The tears poured out of mom’s eyes. “I don’t want to hurt anyone,” she said. “What did I do? What did I do? I’m not a horrible person.”
My voice stayed calm, somehow. “Stop saying that now. My mom is not horrible. She’s a wonderful person.”
“No, she is horrible, she is so horrible. I mean, she is a nice person, but she is horrible. Her snoring scared me so much last night, so much I couldn’t sleep! She’s just horrible! And you are too!”
And there it was. The disconnect from decency. A contradiction so grand, both horrible and nice, such sweeping condemnation, such chaos, there was not a discussion to be had. There was only my mom to caretake, to remove from the room, to protect from the bully on the bus that is just mad, all etymology in play for that word.
And the thought of last night, my mom alone with this woman, the room filled with screaming and condemnation, in every way too much for her, and me.
In the home’s great room I sat with my mom in a wheelchair and called my wife, who heard my tears for the first time this past week, who knew the point that had been reached and rushed over.
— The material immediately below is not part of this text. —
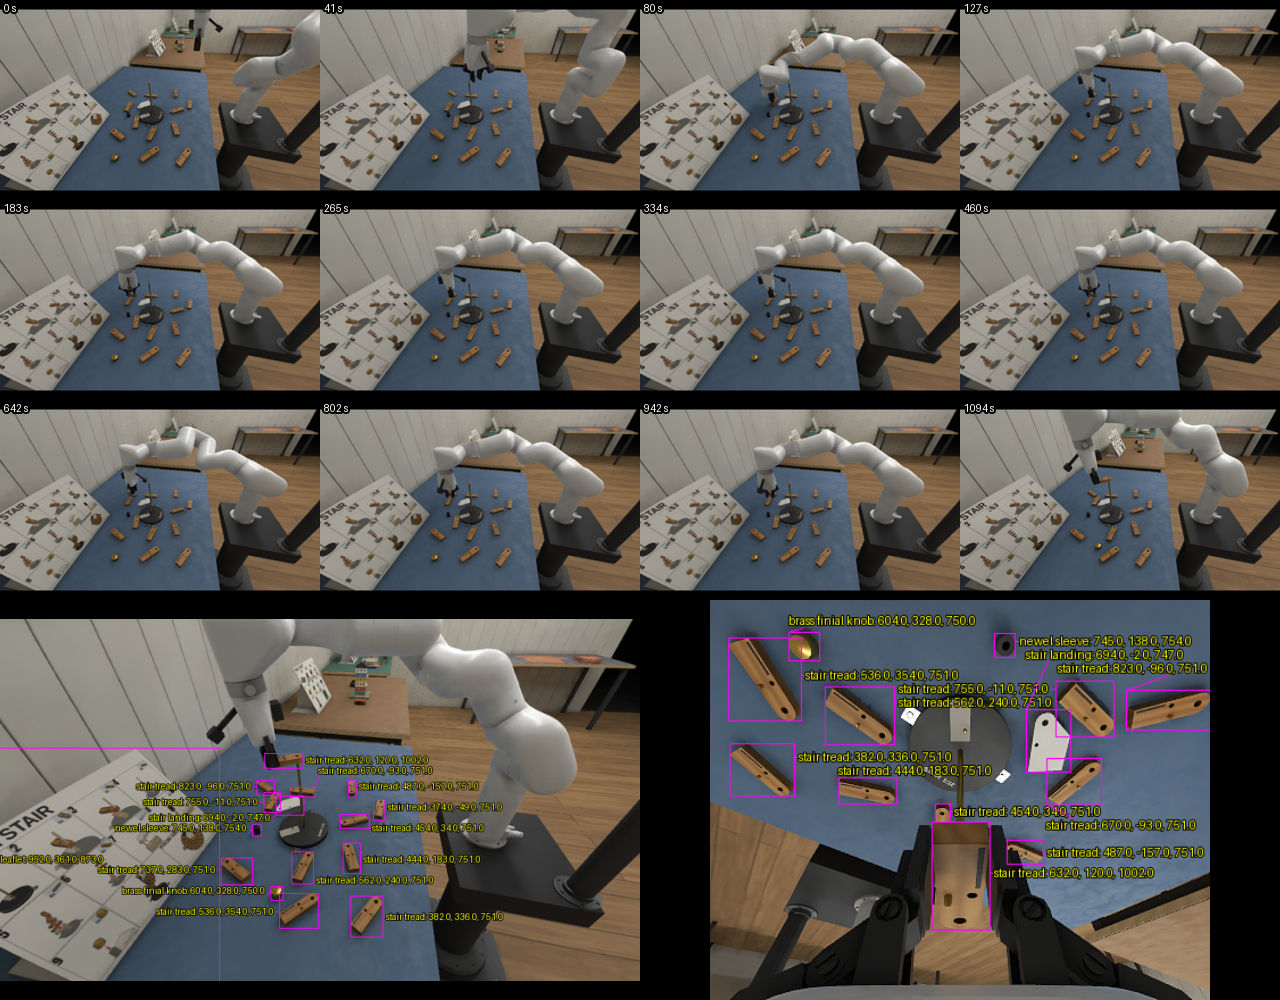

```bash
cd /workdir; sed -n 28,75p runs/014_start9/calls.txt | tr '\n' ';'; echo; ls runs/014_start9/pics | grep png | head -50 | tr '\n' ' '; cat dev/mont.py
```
A dog attacked my wife on a run several years ago, knocking her down, biting, and would have mauled her save the owner tackling his dog like a linebacker. Brutality out of thin air. More than unexpected. Unimaginable.
And so this attack was. For my mom nothing physical could be worse.
But words leave no trace of themselves. No blood on the blankets. No marks on the walls.
Words cannot be tied to a leash. There is no fence to hold them in.
As my mom left the room that afternoon, the roommate gaslit the room with concern for my mom’s health. That’s why she was so upset this morning, because she was worried my mom might die.
“It’s a blessing really,” I said as we left, “that she woke you last night.”
“Yes, that’s right! Of course! I only ever was worried about her. Maybe she can stop down and visit.”
And I walked with my mom down the hall, my emotions not in check, distance between falls and monsters and hope all growing, wondering out loud why this winter isn’t colder and when will it snow again, and thank God for small blessings, however tiny, amazed that coffee in a thermal mug can stay warm for hours and hours and hours, unlike hate, which starts and ends cold but is not so easily washed down the drain.